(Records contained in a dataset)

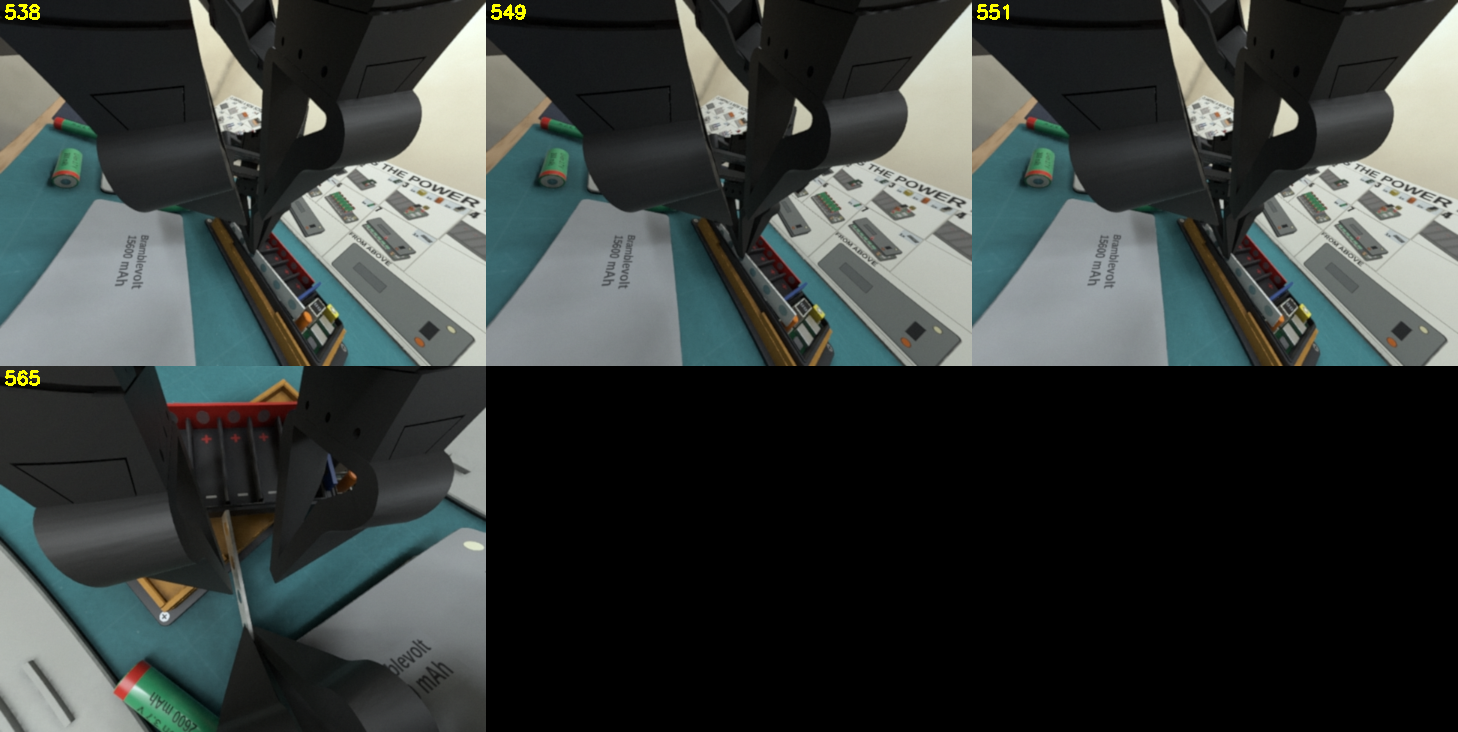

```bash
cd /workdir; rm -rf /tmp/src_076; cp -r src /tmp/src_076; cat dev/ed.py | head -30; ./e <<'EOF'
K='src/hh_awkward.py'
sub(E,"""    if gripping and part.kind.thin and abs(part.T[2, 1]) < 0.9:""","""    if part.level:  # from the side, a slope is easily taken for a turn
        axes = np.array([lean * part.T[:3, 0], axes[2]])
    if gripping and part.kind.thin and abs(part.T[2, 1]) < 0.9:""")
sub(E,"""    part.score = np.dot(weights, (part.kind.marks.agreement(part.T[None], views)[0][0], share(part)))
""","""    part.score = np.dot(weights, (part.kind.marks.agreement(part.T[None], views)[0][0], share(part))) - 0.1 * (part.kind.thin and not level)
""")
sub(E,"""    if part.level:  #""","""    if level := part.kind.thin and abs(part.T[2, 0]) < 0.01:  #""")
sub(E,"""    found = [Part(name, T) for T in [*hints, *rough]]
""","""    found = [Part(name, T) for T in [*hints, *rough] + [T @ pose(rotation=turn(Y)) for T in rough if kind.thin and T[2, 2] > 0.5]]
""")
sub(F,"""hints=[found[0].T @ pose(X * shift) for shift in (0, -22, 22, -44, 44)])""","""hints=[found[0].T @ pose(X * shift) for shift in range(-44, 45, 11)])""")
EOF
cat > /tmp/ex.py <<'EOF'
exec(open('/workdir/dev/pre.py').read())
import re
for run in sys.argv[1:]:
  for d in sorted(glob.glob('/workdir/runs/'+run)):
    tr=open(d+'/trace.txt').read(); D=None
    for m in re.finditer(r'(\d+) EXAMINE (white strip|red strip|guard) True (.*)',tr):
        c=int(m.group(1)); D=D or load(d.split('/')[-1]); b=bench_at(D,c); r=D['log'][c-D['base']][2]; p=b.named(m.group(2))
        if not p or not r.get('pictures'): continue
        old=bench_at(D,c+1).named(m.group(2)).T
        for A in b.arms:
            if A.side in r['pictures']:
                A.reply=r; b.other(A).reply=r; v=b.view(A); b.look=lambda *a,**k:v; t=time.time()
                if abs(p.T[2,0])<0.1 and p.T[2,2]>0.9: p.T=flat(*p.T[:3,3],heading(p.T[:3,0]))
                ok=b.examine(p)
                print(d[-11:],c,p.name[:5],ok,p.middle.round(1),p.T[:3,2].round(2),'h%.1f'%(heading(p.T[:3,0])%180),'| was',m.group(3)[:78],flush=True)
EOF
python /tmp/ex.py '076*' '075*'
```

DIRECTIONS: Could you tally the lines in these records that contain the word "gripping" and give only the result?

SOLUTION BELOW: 2